IN WITNESS WHEREOF, the Company and Employee have duly executed this Agreement
as of the day and year first above written.
COMPANY: EMPLOYEE:
By: /s/ Xxxx X. Xxx Xxxxxxx /s/ Xxxx Xxxx
Name: Xxxx X. Xxx Xxxxxxx
Title: President & CEO
EXHIBIT A
CHIEF MARKETING OFFICER
FIRST AMERICAN CAPITAL CORPORATION
FIRST LIFE AMERICA CORPORATION
Serve as senior marketing/sales officer for day-to-day operations
Manage the Agency Services, Regional Sales and Marketing Departments in the
organization
Develop management systems that provides information for company growth,
profitability and identification in areas of sales and marketing
Be responsible for the development of policies and procedures in sales and
marketing
Keep the President informed of the operations and status of the marketing and
sales function
Develop, implement and manage the strategic and business plans to insure the
long term growth of the company and to insure that the company achieves its
goals and objectives and is profitable for the stockholders, including
product development, distribution strategies and acquisition costs control
Represent the company and project an immediate favorable impression
Exhibit strong leadership and management capabilities
Display a strong but flexible personality with solid business acumen and a
make-things-happen, results-oriented mentality
Be customer-focused for both internal and external constituencies
Be tactful and diplomatic with good listening skills and be strong team
oriented leader
Initiate action based on the organization's priorities, a problem solver
with high work ethic
Learn and not be afraid to tackle new situations
Any other duties normally attendant with the position of Chief Marketing
Officer or as assigned from time to time by the President of the Company
EXHIBIT B
PERFORMANCE BONUS
Performance Bonus:
At the end of any calendar quarter of employment under this Agreement, the
Company shall pay Employee a bonus pursuant to the schedules (1) and (2)
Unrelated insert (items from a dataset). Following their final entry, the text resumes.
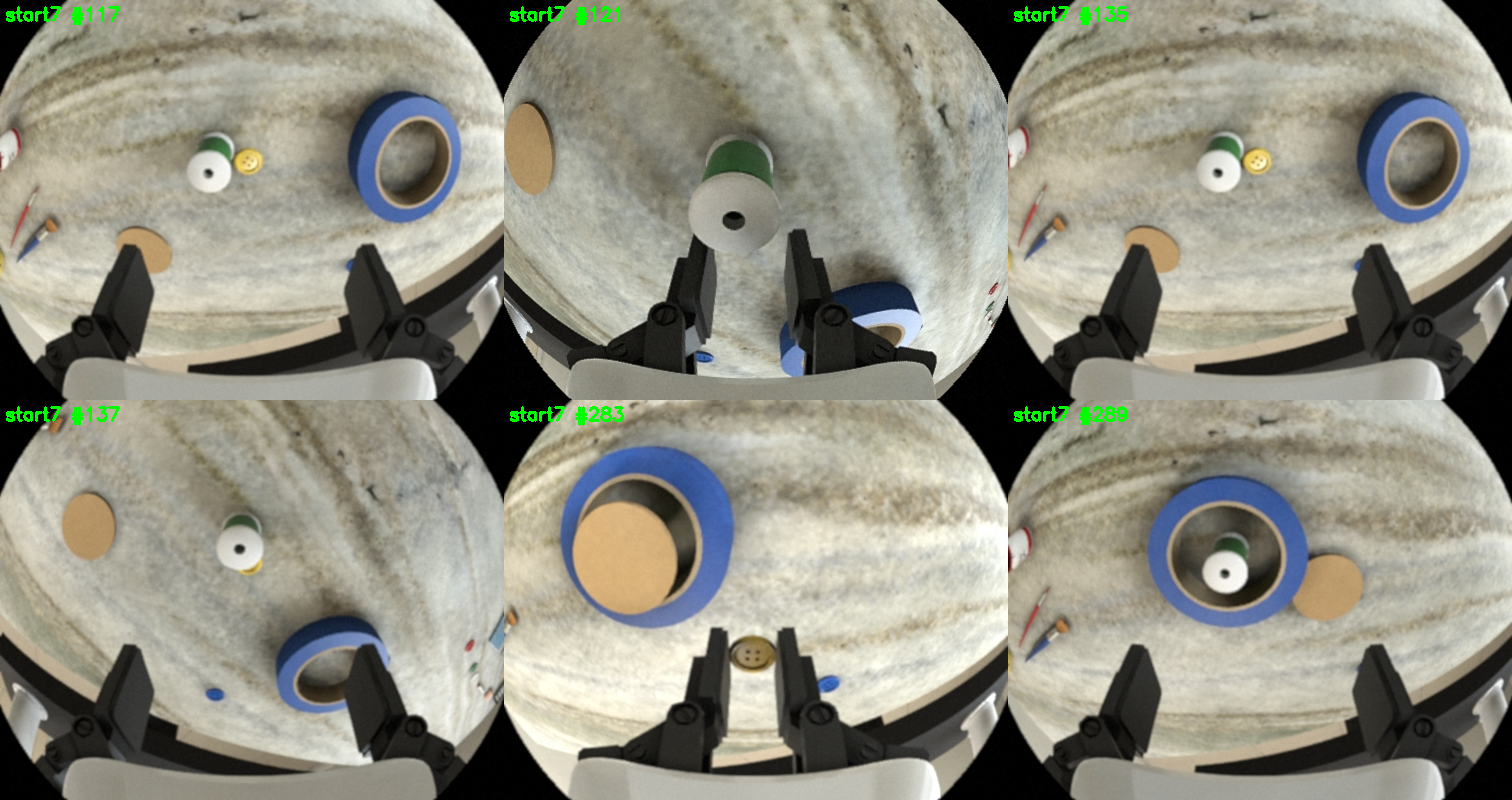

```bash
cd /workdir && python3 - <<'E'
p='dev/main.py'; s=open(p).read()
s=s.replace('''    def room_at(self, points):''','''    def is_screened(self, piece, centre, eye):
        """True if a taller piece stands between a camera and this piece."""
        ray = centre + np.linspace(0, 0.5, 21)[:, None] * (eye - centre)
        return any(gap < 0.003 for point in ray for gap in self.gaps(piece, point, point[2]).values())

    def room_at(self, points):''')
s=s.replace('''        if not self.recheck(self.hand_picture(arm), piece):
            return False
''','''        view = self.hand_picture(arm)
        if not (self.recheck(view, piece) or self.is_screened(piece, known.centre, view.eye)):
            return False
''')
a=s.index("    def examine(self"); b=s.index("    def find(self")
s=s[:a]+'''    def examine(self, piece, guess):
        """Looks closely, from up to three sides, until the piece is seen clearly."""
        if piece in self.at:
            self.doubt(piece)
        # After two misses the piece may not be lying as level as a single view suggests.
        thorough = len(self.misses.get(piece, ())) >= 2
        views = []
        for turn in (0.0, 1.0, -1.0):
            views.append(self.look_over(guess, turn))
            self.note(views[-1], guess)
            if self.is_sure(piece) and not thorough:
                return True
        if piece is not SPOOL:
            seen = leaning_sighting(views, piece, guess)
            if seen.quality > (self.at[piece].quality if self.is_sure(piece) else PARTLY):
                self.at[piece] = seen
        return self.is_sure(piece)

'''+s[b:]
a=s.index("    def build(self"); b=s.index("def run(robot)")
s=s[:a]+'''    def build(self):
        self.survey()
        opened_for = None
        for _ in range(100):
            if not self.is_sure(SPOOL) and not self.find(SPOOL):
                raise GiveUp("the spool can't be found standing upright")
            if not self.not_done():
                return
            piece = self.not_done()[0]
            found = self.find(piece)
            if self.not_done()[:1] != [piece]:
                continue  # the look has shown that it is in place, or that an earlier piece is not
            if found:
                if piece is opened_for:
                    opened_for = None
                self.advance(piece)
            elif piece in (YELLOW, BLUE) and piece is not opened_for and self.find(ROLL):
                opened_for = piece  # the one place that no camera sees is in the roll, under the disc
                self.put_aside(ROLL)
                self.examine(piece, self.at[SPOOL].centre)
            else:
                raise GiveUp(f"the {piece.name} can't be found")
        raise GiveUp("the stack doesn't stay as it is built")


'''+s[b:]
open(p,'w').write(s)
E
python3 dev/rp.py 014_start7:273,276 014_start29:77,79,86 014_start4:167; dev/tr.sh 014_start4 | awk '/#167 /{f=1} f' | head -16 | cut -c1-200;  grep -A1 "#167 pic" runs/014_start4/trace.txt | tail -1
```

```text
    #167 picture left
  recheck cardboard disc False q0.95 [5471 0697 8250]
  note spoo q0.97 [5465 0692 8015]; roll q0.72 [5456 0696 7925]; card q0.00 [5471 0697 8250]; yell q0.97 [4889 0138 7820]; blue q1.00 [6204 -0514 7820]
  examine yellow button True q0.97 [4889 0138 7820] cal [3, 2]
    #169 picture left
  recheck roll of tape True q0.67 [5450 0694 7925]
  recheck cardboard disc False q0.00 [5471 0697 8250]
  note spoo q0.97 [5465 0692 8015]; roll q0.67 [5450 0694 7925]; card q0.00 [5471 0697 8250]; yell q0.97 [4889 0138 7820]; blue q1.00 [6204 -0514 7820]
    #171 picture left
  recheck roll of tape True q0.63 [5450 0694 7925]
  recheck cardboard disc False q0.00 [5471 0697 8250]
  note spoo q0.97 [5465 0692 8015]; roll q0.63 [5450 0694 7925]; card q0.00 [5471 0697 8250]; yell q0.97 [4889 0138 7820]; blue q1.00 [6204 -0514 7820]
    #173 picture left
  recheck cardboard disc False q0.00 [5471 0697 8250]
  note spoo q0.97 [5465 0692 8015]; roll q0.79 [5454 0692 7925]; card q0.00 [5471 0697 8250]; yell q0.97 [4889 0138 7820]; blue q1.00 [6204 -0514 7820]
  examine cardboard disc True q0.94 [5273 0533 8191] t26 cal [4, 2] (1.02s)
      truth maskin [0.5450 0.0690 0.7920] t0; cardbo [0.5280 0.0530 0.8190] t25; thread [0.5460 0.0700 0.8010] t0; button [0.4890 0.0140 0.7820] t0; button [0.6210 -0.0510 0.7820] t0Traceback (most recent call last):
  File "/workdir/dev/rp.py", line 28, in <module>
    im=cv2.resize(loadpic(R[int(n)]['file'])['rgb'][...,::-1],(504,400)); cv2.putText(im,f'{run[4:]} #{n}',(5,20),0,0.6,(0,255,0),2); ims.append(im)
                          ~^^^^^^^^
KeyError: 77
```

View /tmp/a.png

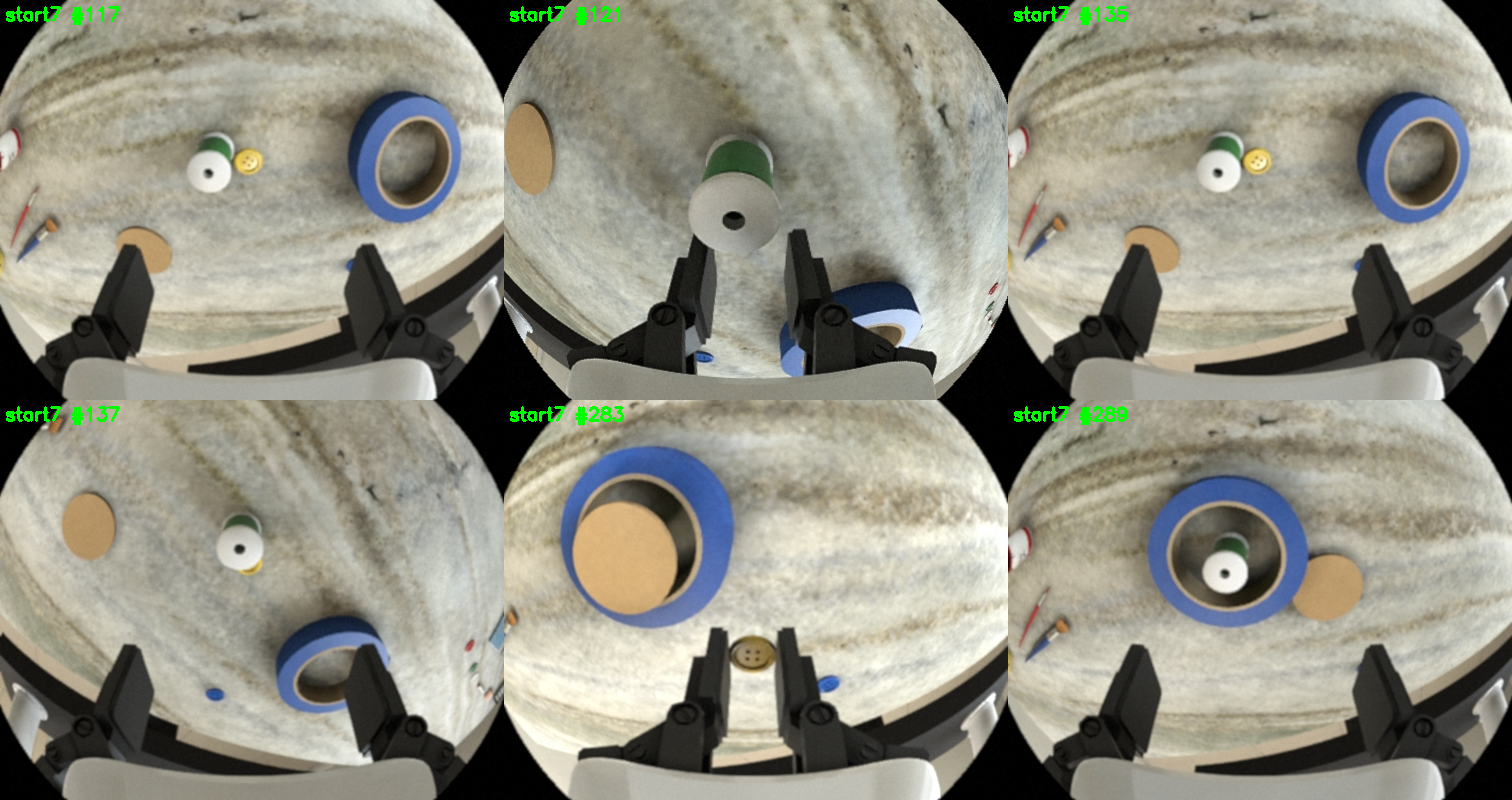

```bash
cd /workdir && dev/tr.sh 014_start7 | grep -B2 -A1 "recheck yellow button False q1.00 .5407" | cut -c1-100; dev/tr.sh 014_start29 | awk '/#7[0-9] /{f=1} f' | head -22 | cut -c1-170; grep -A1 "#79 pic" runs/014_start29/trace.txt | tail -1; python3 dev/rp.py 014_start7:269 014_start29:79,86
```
shown below, but such quarterly bonus for the first year of employment shall
not be less than twelve thousand dollars ($12,000).
This performance bonus shall be payable within 30 days after the end of each
applicable quarter or sooner pursuant to 9(c).
(1) Other Income Brokerage Operations
Other Income Brokerage Operations
Quarterly Income % Bonus
$0 to 250,000 15%
250,001 to 500,000 10%
500,001 to 750,000 5%
750,001 to 1,000,000 2%
Other income is defined as annualized commissions, fees, or other income
derived received from outside parties as a direct result of brokerage
activities.
(2) New Business Bonus First Life America Corporation
New Business Bonus
NewQuarterly Annualized Premium or Annuity Payments % Bonus
First Whole Life
$0 to 125,000 5%
$125,001 to 250,000 3%
First Term
$0 to 250,000 2%
First Annuities
$0 to 3,000,000 .0025%
EXHIBIT C
Benefit Plans
1. Health insurance for Employee and his dependents.
2. If automobile is used for Company business, the rate of reimbursement will
be the approved level, currently at $.405.
3. Participation in XXX, with employer contribution of 3% of Base Salary per
year (but not to exceed the amount in effect for such taxable year under
section 219(b)(1)(A) of the Internal Revenue Code).
4. Employee shall be entitled to ten working days vacation per year after the
first six months of continuous employment. Vacation can be taken at times
during the year at the discretion of Employee. However, in scheduling said
vacation, Employee agrees to do so in such a manner that will not materially
adversely impact upon the operations of the Company.
5. Cell phone and laptop computer, which shall remain the property of the
Company. Cell phone and laptop computer are intended for business use.